Reshoring Mining Could Highlight This ETF | ETF Trends

There are some certainties surrounding rare earth minerals and strategic metals. Demand for those materials was increasing prior to end markets such as EVs and renewable energy entering the equation.  Surging demand, coupled with increased mining regulation in the U.S., has stoked soaring imports for rare earths and strategic minerals. Many of those imports come from countries such as China, which are not geopolitical allies of the U.S.

Amid a growing field of applications for metals, such as aluminum, copper, lithium, and more, more corporations and policymakers are waking up to the fact that it would be more prudent over the long term to source these metals domestically. As that movement takes shape, the KraneShares Electrification Metals Strategy ETF (KMET) could be an exchange traded fund that benefits.

KMET Credible as US Mining Expands

KMET’s underlying index features exposure to commodities, not stocks. Its components are highly relevant throughout the clean technology and renewable energy ecosystems. Those are aluminum, copper, nickel, zinc, cobalt, and lithium.

These metals and others are defined as “critical” by the Energy Act of 2020. There are potential vulnerabilities should respective supply chains be disrupted. In other words, there’ i sound reasoning behind efforts to source more of these materials from within the U.S.

“It is quite a complex issue, but the bottom line is that the US has scaled back its mineral extraction, processing and refining capabilities since the 1950s, because of environmental concerns and economic considerations like higher labor costs and lower economies of scale,” noted Carlos De Alba, Morgan Stanley head of the Metals and Mining Team in North America. “As mining activities decline in the U.S., the country has increasingly relied on imports from China, Brazil, Mexico, South Africa, Indonesia, Canada and Australia, among others.”
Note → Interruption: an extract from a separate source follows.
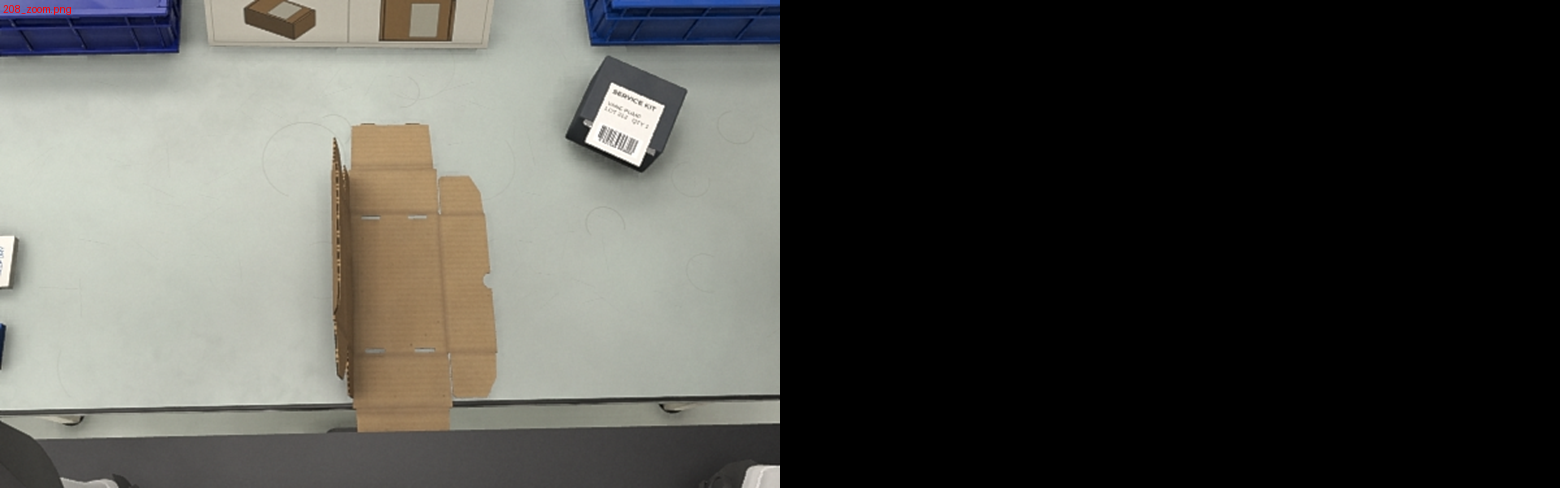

Efforts to boost domestic mining of the metals represented in KMET are in the early innings. There are potential regulatory headwinds that need to be addressed. Production growth as a potential driver of long-term performance by the ETF is a possibility. This is because the U.S. currently derives a scant percentage of critical minerals demand on a domestic basis.

“In 24 of 50 minerals deemed critical by the USGS, the US either report less than 1% of the total global reserves or lack sufficient reserve data, which highlights the need for more comprehensive exploration and mining efforts. In the case of some battery making minerals like cobalt, nickel or vanadium, the US holds an average reserve level of only .5% of total global reserves,” added De Alba.